Shankar led the students through developments in the field across centuries and also discussed recent experiments, such as one that at first seemed to call the theory of relativity into question by discovering particles that appeared to move faster than the speed of light. "If that happens, then the order of events is not absolute and the world has no cause and effect," he said. "If the order between them is not sacred, we can make no sense of the world."
Convening Yale has been organized by Shyam Sunder, the James L. Frank Professor of Accounting, Economics, and Finance, and Martijn Cremers, associate professor of finance. Sunder said that the program illustrates how Yale SOM teaches students to comprehend issues of complexity, which has become more important to managers in an increasingly global workplace. "Convening Yale will bring exceptional scholars from arts, humanities, sciences, law, medicine, and social sciences to SOM to add this key dimension to Yale's MBA education," he said. "The feedback from the students I have received so far has been excellent. They've really embraced it."

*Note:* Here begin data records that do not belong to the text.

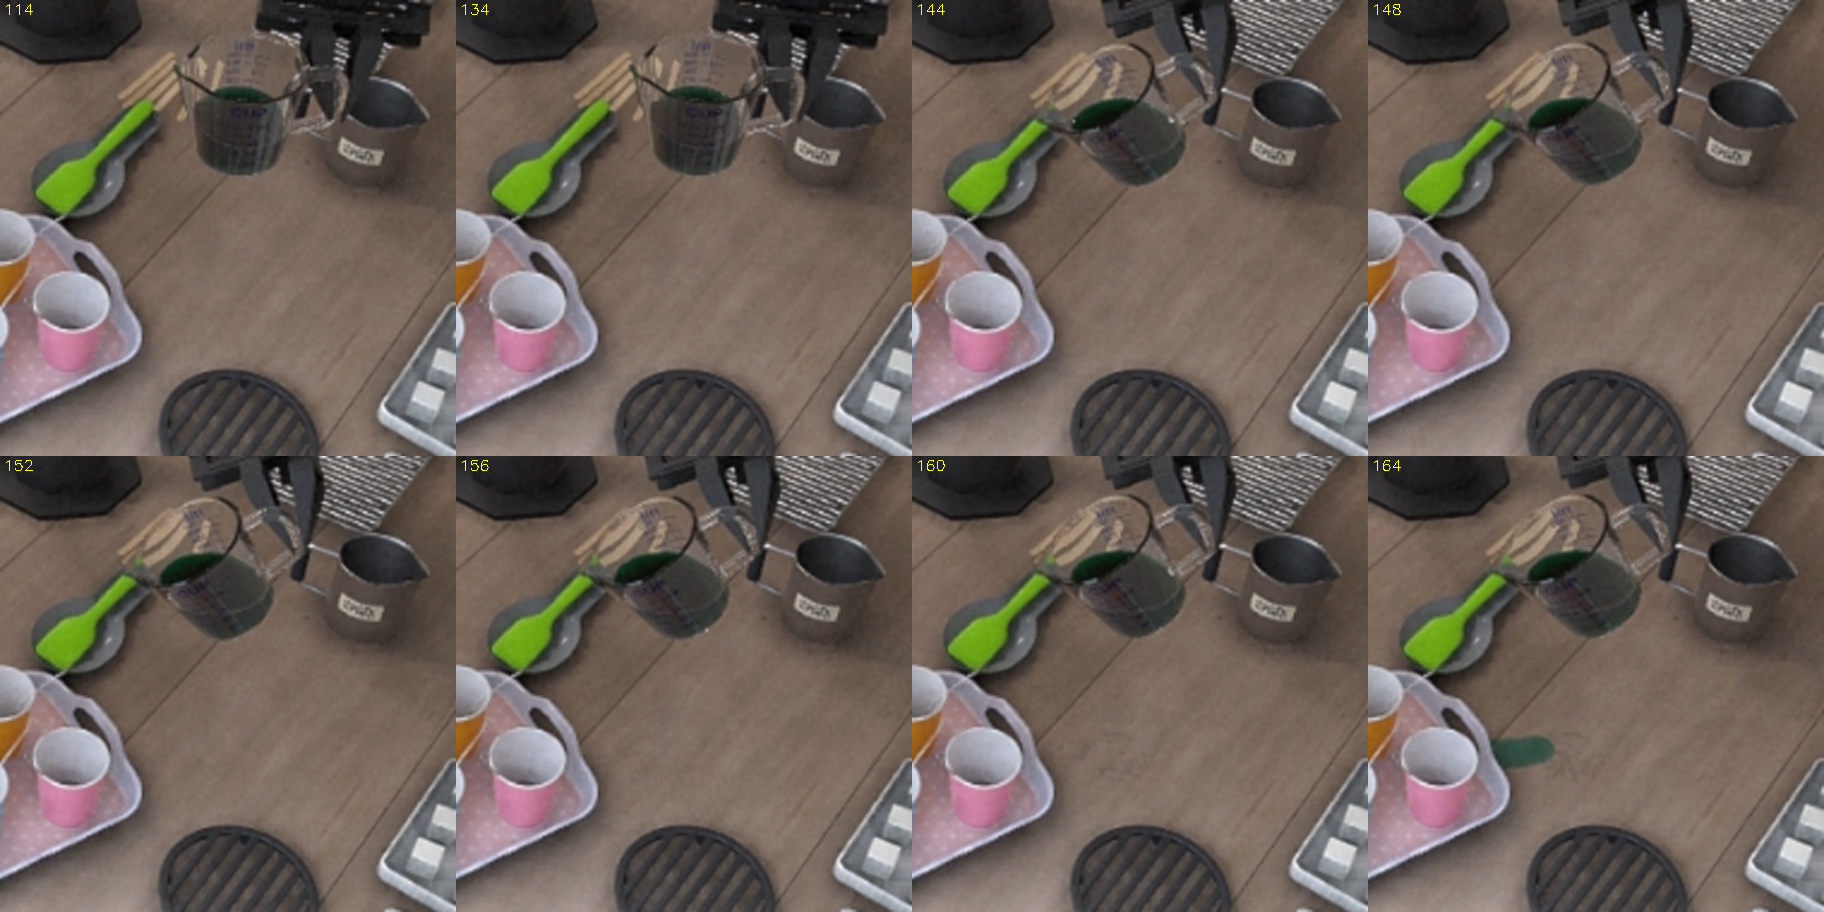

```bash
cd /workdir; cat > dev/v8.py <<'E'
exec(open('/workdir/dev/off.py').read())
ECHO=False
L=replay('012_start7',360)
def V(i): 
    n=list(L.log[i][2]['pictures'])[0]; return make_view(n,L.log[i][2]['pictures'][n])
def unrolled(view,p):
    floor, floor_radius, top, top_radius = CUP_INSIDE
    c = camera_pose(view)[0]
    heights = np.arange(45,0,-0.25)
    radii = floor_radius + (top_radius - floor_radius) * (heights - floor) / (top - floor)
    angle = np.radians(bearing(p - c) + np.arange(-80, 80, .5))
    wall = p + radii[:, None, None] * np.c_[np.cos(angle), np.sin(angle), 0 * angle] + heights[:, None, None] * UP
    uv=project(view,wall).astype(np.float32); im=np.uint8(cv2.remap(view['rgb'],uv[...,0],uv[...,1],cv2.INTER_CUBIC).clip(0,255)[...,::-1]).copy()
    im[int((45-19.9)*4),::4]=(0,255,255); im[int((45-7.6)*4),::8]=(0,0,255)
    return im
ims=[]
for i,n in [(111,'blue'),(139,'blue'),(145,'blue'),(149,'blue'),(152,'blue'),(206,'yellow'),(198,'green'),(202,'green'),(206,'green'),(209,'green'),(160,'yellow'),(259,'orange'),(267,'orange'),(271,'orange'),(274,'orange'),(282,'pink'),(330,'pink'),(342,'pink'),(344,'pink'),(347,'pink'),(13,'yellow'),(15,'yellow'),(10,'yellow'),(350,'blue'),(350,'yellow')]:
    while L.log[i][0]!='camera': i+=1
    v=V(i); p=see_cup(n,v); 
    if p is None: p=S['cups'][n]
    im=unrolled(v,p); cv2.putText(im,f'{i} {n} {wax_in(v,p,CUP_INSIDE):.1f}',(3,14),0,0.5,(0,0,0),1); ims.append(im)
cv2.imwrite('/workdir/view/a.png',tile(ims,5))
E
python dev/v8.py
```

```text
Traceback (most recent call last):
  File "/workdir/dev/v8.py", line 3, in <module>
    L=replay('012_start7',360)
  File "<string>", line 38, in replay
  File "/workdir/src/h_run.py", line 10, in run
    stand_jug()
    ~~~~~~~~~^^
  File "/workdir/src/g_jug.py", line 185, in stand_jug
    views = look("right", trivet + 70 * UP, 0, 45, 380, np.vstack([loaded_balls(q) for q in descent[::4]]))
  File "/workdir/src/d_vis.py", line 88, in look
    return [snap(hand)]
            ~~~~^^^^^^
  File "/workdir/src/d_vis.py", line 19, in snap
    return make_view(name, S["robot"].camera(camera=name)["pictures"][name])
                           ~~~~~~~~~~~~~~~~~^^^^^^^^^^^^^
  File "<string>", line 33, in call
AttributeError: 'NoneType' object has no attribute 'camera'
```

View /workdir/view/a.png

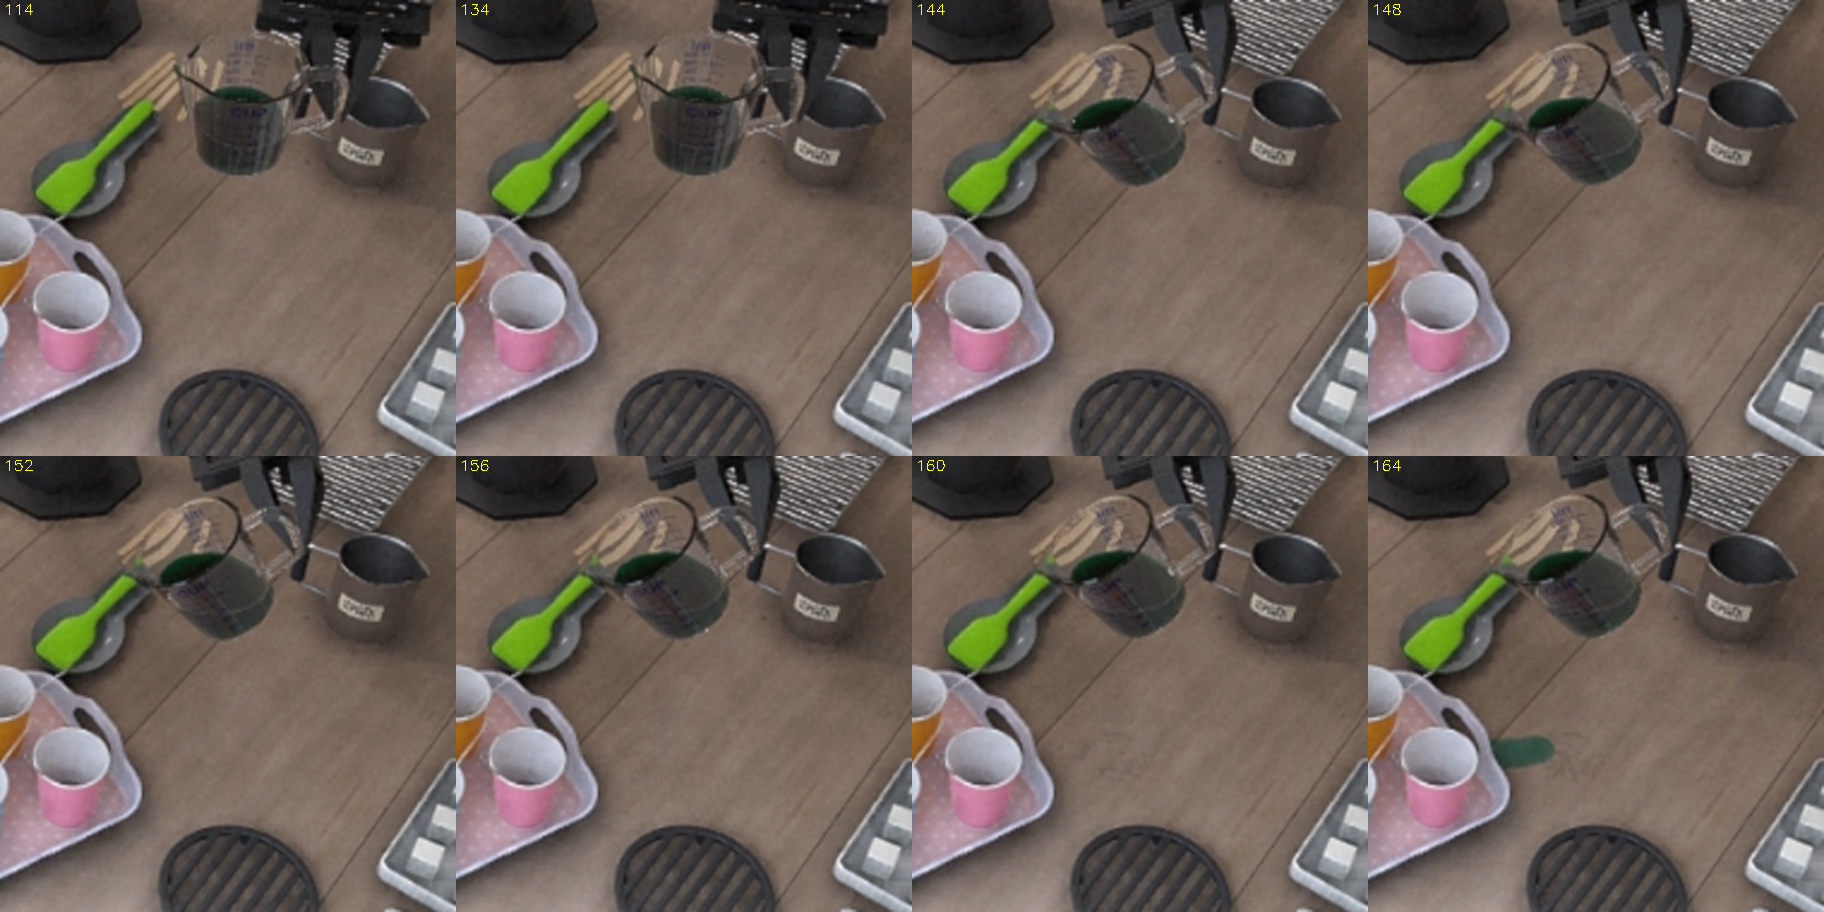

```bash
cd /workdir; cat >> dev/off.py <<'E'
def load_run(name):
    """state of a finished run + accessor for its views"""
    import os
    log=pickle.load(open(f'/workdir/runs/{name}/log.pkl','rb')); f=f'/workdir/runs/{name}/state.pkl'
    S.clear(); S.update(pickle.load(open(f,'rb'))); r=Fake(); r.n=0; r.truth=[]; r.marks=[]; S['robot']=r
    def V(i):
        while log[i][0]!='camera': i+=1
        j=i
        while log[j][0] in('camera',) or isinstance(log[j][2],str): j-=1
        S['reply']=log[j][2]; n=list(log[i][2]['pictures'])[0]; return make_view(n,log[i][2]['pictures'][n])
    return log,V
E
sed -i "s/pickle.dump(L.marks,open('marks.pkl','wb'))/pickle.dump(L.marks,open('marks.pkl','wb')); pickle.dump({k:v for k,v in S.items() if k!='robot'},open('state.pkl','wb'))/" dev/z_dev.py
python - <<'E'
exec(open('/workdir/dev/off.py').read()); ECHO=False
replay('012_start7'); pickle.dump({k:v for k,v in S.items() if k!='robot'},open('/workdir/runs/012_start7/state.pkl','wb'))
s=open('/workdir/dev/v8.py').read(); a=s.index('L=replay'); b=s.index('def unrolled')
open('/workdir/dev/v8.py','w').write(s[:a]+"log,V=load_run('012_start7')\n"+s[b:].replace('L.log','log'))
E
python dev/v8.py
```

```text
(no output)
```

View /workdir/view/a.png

Added Cremers: "These are meant to be thought-provoking, interesting, and fun, as well as highly interactive. Any deeper understanding of our world may also help them professionally: the better one's understanding, the better one may imagine what goods and services are most beneficial to provide."
Upcoming guests in Convening Yale include Marvin Chun, professor of psychology, and Charles Hill, Brady-Johnson Distinguished Fellow in Grand Strategy and senior lecturer in humanities.